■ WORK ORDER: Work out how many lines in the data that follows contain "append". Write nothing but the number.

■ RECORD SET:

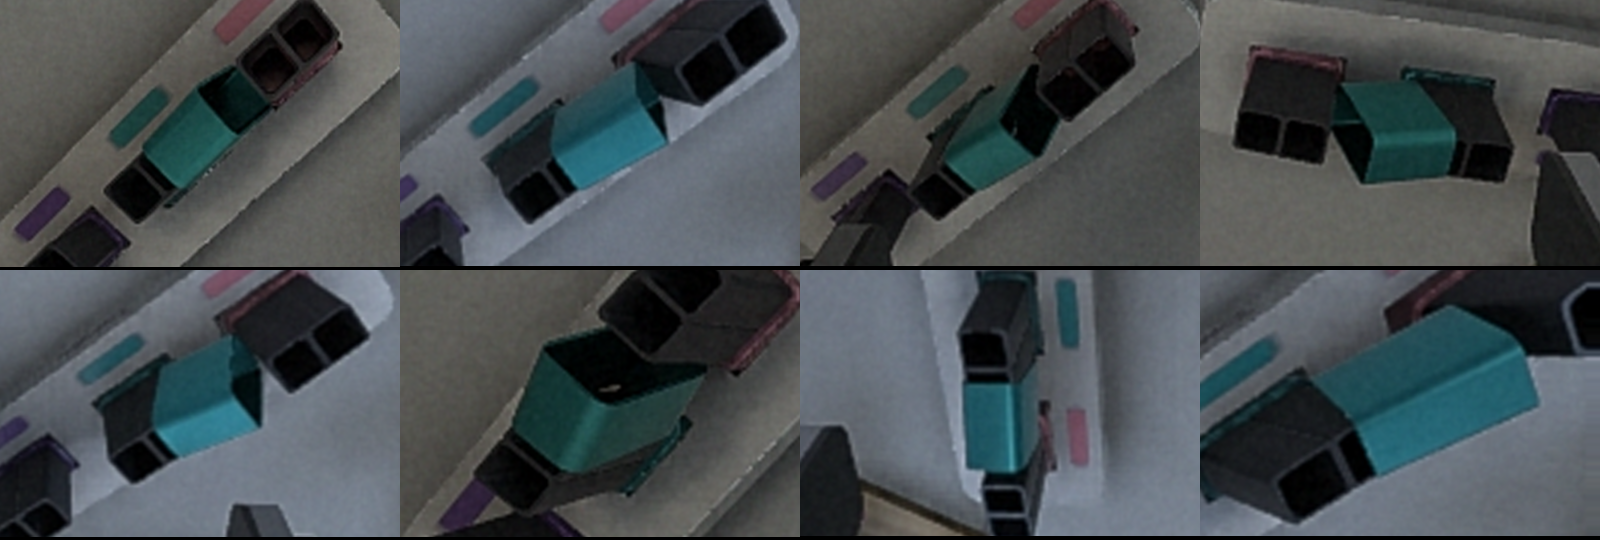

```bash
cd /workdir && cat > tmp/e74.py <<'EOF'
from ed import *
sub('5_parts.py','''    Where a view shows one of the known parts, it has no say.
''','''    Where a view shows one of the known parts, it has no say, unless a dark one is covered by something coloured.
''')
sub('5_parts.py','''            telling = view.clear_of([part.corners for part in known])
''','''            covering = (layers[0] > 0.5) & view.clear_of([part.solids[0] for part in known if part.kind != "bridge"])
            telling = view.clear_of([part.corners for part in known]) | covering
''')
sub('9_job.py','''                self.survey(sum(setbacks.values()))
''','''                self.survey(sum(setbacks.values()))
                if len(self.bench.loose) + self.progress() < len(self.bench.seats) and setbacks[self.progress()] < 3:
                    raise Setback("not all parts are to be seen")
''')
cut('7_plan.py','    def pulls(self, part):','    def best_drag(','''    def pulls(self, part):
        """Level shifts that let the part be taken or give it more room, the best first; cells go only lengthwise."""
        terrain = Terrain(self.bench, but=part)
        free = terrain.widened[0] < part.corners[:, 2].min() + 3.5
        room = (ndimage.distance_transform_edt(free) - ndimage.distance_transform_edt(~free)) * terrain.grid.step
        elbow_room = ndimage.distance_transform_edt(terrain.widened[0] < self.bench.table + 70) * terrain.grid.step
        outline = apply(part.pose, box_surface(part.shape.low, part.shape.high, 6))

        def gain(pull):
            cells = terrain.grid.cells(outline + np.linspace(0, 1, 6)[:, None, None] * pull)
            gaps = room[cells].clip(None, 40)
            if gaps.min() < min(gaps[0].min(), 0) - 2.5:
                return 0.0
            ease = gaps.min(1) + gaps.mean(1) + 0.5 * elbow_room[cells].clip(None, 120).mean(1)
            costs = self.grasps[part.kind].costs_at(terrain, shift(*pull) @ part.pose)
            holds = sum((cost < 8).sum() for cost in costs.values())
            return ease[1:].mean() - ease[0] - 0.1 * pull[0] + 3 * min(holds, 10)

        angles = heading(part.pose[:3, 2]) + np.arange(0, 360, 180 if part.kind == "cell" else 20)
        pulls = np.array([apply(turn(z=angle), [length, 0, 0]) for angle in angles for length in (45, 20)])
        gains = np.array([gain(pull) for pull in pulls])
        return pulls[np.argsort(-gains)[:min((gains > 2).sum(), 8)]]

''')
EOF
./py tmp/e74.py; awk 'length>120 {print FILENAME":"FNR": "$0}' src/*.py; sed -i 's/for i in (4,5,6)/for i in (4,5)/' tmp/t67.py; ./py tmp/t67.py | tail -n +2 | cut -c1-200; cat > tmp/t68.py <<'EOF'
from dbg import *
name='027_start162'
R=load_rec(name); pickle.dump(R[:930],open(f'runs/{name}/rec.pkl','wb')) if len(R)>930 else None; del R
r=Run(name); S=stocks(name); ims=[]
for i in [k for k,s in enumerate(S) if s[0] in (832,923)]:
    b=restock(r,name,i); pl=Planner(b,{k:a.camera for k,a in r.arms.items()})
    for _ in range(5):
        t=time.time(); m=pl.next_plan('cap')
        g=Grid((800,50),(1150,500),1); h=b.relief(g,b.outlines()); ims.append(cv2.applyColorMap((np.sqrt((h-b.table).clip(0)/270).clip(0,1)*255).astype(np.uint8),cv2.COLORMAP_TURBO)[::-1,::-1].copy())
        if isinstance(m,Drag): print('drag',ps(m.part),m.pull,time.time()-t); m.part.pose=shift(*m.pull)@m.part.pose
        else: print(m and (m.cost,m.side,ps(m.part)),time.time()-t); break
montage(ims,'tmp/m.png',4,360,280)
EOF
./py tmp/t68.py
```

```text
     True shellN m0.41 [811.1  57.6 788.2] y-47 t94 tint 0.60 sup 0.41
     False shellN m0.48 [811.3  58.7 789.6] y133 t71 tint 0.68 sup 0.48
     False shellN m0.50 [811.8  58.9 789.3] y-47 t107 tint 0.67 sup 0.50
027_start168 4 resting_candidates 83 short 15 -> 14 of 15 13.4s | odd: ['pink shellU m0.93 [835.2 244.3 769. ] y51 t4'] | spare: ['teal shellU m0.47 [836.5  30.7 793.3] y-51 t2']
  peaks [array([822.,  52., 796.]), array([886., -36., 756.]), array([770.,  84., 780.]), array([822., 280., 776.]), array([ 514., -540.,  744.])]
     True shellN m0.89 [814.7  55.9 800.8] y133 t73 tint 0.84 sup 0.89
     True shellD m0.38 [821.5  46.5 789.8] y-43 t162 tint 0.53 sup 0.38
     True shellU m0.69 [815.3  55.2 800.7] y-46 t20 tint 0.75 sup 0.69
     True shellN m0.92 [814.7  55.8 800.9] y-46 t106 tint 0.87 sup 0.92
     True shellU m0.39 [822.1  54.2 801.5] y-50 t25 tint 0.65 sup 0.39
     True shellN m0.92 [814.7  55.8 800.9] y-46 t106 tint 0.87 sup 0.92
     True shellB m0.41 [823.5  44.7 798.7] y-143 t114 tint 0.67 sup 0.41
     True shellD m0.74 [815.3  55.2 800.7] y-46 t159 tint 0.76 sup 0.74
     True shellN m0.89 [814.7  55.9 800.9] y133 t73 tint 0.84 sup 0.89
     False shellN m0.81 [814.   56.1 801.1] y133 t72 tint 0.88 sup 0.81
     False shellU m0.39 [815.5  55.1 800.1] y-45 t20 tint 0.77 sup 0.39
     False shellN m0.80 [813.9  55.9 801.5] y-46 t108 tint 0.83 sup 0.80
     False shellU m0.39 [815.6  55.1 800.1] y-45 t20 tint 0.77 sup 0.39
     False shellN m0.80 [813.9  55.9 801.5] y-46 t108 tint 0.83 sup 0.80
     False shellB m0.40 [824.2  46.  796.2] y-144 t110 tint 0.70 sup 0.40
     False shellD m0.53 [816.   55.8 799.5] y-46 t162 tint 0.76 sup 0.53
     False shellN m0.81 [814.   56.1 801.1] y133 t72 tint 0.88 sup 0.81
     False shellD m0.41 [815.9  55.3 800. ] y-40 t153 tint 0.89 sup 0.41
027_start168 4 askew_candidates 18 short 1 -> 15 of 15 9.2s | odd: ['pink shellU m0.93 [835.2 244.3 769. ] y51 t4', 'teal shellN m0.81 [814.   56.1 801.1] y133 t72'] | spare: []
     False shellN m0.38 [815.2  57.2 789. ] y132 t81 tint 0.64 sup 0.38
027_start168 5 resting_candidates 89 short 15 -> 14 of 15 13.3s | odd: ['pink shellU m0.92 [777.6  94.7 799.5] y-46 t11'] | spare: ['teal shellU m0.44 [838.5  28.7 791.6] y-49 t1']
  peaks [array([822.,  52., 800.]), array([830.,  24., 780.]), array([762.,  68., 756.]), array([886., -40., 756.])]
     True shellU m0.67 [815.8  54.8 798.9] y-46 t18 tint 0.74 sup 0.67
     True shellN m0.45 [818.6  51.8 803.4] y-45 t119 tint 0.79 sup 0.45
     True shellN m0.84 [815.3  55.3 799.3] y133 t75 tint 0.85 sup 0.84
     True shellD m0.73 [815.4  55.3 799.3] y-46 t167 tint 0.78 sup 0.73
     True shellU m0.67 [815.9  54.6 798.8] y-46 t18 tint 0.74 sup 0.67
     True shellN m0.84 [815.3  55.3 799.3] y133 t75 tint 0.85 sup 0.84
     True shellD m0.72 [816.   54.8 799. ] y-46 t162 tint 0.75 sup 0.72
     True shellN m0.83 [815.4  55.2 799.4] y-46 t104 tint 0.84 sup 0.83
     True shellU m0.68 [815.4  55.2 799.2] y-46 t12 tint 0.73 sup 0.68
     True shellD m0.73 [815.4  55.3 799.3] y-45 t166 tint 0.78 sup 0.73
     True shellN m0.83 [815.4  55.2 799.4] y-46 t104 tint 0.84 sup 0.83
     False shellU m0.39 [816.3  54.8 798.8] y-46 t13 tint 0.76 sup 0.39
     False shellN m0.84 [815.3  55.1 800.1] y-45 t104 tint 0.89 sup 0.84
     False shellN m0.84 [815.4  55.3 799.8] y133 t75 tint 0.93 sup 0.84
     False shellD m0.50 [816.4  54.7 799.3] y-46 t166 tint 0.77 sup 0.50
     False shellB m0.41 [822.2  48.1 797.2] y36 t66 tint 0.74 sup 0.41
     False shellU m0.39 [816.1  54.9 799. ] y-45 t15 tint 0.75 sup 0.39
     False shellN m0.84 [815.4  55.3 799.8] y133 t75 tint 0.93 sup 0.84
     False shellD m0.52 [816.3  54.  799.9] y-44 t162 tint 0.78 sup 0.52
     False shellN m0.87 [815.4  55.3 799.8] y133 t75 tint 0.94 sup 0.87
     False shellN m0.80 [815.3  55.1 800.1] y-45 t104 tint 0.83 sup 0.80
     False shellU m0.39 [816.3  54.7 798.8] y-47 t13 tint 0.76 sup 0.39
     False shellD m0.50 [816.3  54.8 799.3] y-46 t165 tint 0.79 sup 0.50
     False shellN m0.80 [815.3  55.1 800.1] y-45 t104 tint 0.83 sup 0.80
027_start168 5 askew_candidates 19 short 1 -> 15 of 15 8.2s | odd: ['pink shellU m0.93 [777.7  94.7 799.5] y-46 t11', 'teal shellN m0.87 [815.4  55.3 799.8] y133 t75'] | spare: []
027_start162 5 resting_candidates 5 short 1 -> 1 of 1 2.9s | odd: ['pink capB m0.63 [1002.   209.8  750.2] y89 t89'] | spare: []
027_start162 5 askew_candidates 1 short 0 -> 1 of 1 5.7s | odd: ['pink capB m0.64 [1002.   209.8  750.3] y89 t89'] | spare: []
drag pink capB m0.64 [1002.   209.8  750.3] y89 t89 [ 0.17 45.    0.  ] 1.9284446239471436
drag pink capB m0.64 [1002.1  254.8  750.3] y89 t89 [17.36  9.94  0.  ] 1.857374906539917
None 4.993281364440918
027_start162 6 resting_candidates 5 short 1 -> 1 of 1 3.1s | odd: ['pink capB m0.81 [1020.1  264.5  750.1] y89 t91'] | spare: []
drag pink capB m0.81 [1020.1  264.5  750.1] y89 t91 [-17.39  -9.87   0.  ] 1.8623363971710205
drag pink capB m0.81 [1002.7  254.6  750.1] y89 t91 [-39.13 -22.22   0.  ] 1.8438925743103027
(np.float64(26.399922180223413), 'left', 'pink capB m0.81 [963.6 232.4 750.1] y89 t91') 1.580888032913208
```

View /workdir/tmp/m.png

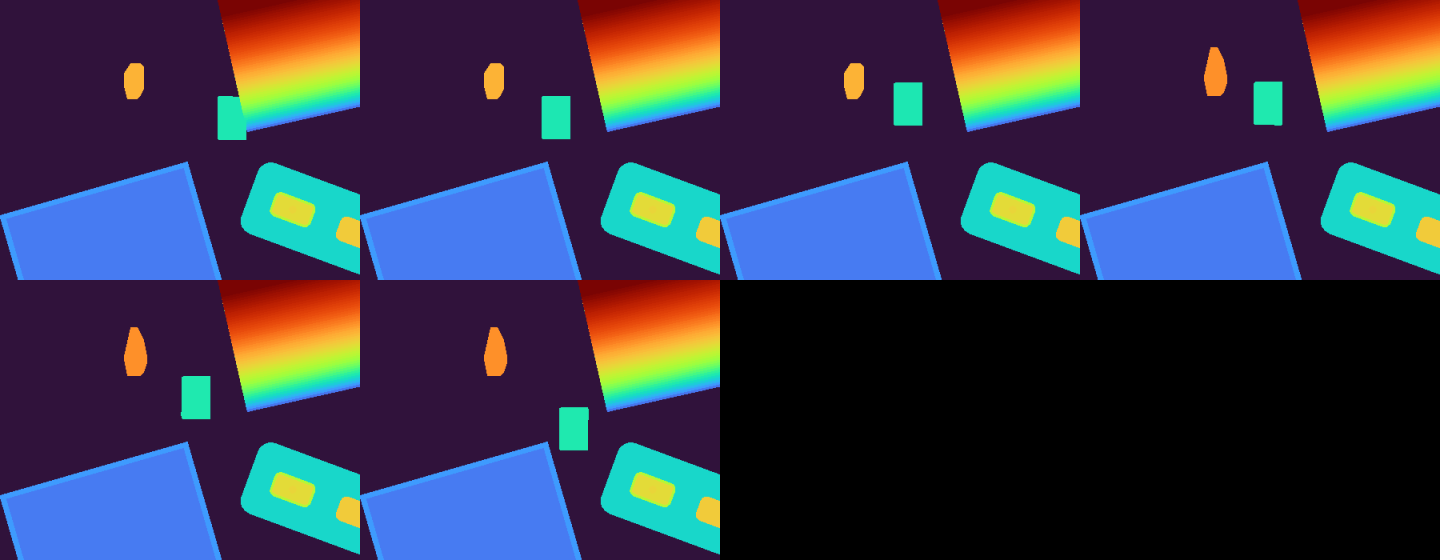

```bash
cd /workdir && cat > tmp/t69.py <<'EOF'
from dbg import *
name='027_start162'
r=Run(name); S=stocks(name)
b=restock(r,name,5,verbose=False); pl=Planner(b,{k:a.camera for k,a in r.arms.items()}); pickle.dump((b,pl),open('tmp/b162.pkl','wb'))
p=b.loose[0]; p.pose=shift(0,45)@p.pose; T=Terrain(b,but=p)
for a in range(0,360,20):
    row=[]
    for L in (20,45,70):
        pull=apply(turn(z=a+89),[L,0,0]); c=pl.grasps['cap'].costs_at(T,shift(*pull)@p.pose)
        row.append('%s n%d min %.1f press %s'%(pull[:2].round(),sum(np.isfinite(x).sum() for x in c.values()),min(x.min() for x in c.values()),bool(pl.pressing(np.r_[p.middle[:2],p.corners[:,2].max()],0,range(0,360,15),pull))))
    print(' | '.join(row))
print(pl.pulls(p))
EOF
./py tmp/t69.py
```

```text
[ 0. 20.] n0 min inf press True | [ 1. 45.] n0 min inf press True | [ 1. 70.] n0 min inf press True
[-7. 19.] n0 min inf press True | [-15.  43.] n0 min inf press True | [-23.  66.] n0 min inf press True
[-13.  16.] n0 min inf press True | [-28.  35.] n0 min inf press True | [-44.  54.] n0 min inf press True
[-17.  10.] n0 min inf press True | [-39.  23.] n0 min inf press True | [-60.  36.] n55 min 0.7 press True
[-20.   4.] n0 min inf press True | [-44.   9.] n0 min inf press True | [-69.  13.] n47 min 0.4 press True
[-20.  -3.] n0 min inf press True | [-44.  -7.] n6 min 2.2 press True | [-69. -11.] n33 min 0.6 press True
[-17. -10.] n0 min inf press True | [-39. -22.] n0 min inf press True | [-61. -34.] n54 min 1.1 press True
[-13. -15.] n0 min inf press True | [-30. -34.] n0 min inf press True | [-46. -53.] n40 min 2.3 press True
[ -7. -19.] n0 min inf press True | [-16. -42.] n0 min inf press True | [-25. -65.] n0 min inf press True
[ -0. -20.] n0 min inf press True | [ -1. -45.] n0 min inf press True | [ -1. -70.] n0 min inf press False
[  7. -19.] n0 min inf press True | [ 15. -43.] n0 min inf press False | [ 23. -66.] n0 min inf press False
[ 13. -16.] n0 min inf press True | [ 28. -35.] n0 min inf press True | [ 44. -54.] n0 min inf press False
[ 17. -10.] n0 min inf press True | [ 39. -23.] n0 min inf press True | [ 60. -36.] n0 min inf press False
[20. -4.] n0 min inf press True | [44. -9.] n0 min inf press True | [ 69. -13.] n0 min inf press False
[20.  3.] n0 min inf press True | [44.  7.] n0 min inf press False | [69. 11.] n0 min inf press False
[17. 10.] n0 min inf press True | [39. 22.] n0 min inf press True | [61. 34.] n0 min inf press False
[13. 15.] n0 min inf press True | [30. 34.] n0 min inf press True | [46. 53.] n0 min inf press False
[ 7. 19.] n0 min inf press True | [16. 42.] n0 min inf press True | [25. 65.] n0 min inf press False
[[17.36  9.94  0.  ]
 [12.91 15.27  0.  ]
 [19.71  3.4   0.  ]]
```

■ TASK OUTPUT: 2